Since $W$ is a diagonal matrix we can write it as $W={\rm Diag}(w)$ for some vector $w$.
The result of multiplying this matrix by a column of ones is simply $\,w=W1$.

Define some new variables $$\eqalign{ S &= BA, \quad &s &= {\rm diag}(S) = {\rm diag}(S^T) \cr g &= Hw, \quad &G &= {\rm Diag}(g), \quad dg = dH\,w \cr }$$ Write the function of interest in terms of these new variables.

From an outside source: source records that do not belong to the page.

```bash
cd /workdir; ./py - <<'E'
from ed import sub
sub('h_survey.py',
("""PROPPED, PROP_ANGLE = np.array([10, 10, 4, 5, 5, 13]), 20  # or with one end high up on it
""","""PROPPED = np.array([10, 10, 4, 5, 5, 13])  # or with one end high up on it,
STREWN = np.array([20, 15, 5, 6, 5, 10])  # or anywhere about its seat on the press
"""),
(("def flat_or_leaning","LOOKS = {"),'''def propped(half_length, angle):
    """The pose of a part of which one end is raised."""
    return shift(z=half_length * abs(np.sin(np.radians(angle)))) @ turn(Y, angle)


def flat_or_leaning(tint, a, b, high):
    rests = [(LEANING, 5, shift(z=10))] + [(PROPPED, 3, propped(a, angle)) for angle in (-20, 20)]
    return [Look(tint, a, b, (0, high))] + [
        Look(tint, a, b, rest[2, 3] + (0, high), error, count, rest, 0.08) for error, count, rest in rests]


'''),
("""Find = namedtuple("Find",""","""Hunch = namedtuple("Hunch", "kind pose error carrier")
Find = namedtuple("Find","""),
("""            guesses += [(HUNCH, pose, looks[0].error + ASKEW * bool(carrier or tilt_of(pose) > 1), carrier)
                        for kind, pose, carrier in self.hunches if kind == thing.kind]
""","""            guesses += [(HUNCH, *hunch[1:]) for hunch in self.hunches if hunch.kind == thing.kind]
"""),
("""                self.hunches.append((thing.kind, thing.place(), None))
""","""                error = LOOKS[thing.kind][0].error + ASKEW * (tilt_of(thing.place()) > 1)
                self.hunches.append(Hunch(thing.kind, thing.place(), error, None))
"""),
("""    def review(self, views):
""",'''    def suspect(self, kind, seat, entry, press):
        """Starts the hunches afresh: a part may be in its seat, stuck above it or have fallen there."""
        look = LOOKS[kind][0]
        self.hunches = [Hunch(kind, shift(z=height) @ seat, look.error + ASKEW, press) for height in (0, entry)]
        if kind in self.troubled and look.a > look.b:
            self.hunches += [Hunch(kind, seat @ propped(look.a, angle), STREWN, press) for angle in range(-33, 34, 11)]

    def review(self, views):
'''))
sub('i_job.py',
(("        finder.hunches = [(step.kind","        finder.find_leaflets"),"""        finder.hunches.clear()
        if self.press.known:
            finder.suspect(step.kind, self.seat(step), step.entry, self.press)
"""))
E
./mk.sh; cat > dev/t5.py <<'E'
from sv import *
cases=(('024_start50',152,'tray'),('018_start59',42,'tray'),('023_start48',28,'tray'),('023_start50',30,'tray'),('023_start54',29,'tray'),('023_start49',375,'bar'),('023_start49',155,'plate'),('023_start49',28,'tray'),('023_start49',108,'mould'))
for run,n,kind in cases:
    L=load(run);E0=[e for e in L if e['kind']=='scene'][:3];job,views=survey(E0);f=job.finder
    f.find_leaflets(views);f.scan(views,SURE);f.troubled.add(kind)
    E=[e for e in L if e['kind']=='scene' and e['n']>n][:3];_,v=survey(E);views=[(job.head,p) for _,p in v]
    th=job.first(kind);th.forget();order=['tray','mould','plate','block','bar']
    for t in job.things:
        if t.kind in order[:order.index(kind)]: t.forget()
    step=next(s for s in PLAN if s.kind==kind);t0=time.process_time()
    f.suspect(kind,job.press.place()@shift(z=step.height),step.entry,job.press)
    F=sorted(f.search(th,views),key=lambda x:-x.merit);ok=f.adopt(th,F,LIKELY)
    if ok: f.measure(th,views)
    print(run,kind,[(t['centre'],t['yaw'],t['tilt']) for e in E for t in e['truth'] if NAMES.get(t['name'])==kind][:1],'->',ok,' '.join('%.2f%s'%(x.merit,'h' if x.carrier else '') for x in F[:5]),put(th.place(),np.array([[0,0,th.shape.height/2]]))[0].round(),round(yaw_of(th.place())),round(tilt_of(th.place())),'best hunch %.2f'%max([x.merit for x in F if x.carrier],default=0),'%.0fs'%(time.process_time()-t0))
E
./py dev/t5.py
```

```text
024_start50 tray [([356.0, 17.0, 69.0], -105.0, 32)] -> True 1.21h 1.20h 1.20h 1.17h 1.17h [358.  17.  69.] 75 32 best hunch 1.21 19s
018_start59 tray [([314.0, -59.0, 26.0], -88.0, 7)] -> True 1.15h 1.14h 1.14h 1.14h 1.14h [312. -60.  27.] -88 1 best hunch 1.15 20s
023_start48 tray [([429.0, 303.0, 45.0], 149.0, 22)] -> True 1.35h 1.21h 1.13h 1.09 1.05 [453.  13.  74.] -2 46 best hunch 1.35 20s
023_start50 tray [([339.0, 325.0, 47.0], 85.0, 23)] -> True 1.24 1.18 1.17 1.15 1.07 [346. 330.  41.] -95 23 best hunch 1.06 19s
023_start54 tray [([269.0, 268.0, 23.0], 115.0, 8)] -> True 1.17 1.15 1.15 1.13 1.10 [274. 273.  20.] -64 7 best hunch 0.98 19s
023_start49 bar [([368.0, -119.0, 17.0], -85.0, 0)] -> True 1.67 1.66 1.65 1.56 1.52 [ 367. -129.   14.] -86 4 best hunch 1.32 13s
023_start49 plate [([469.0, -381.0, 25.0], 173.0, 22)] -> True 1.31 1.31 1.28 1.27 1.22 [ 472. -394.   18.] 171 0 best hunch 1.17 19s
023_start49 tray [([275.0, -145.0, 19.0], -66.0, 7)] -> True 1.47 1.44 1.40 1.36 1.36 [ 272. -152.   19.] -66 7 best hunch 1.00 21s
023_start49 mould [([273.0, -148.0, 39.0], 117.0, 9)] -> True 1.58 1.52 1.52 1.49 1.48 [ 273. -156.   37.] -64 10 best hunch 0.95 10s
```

Then calculate its differential and its gradient. $$\eqalign{ \phi &= {\rm Tr}(SG^{-1/2}) = S^T:G^{-1/2} = s:g^{-1/2} \cr d\phi &= s:dg^{-1/2} \cr &= s:(-\tfrac{1}{2}g^{-3/2}\odot dg) \cr &= -\tfrac{1}{2}s:G^{-3/2}dg \cr &= -\tfrac{1}{2}G^{-3/2}s:dH\,w \cr &= -\tfrac{1}{2}G^{-3/2}sw^T:dH \cr \frac{\partial\phi}{\partial H} &= -\tfrac{1}{2}G^{-3/2}sw^T \cr &= -\tfrac{1}{2}{\rm Diag}(HW1)^{-3/2}\,{\rm diag}(BA)\,1^TW \cr }$$ where functions on vectors are applied elementwise,
and $(\odot)$ represents the elementwise/Hadamard product,
and $(\,:\,)$ represents the trace/Frobenius product, i.e. $\,A:B={\rm Tr}(A^TB)$.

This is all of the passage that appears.